The reverse Mendelian randomisation analysis by two-stage least squares provided direct evidence for a role of Tg in increasing urate levels in males only (Figure 2; Table 4) with consistent and significant effect sizes attributable to the Tg genetic risk score observed in each of the ARIC and FHS cohorts. The effect is in a direction consistent with the observational data, as evidenced by positive two stage least squares beta values and non-significant Durbin-Hausman P values. A very similar Tg instrumental variable to that used by us (ours excluded MLXIPL) was previously used as an instrumental variable in a Mendelian randomisation study that reported evidence of a protective role for raised serum Tg in type 2 diabetes but no evidence for a causal role in glucose levels or insulin resistance (17). These findings are ostensibly incongruous. Furthermore, given the established observational positive relationship between urate and these traits, our evidence supporting a causal role for Tg in raising urate is not obviously consistent with no causal role for Tg in glucose levels or insulin resistance. The findings using this Tg genetic instrumental variable, and the individual components, need to be extended in a larger Mendelian randomisation study that provides adequate power for evaluating the individual components, in order to disentangle the complex cause-effect relationship between Tg and other metabolic phenotypes.
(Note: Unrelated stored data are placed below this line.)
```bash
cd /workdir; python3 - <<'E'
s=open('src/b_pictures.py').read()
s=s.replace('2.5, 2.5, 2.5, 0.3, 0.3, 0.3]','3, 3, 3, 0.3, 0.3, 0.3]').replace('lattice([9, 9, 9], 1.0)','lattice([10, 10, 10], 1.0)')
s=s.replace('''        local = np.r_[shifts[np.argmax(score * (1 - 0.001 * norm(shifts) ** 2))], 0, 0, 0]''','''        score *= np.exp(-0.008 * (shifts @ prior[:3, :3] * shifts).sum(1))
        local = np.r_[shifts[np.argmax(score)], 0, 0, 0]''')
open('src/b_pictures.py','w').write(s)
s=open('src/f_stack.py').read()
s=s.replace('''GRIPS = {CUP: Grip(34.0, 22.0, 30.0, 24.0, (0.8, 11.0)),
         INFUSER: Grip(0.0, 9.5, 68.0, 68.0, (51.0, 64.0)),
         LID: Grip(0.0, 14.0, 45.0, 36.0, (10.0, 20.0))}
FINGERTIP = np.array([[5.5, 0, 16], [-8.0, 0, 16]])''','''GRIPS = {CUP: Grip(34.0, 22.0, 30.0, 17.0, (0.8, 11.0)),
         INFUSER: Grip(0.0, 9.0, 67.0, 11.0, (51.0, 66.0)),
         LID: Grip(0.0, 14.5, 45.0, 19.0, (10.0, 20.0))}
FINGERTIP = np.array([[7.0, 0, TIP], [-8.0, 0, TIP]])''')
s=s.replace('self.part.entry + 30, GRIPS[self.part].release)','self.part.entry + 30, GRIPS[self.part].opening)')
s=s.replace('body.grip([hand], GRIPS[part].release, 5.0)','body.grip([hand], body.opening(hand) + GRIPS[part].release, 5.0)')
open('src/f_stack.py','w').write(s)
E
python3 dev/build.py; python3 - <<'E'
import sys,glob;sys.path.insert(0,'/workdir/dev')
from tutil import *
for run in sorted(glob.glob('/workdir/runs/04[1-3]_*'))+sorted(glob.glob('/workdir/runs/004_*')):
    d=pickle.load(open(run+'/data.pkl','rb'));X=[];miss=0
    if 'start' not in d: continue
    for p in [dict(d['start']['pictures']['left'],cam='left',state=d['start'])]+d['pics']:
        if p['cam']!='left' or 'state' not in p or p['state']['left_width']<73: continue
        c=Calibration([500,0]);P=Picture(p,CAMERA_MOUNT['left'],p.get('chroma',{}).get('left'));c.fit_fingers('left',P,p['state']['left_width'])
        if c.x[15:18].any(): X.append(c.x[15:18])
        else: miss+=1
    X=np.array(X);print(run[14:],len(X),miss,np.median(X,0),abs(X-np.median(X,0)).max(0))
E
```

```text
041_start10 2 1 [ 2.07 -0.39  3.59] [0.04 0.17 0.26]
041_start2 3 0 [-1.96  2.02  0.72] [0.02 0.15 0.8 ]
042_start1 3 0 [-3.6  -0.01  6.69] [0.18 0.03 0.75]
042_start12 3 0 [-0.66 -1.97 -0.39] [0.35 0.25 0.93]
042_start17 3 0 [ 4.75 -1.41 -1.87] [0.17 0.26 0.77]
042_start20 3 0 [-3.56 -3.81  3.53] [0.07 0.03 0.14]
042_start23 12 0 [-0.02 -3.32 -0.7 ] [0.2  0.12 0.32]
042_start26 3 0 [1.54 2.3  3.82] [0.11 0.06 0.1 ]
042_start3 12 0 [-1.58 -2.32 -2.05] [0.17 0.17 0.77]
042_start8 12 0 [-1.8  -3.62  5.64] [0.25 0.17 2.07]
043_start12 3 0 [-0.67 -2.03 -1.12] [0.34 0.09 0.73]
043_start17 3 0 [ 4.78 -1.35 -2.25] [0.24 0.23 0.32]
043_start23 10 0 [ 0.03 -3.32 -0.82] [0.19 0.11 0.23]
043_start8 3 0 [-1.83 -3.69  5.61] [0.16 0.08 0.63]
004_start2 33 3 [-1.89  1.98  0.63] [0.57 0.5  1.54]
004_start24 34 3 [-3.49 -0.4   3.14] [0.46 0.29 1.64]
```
One possible deficiency in our study design requires noting. The inherent property of Mendelian randomisation should ensure that confounding owing to sugar-sweetened beverage exposure, for example, is ruled out by equivalent lifetime exposure between the randomized genotype groups. However this is based on the assumption of no effect modification by such confounders on the instrumental variable. In the case of SLC2A9 rs11942223 and sugar-sweetened beverage exposure there is evidence for non-additive interaction on the control of SU – with sugar-sweetened beverage exposure the main urate-lowering effect of the C-allele is reversed (26). This possibility was not included in our two-stage least squares procedure.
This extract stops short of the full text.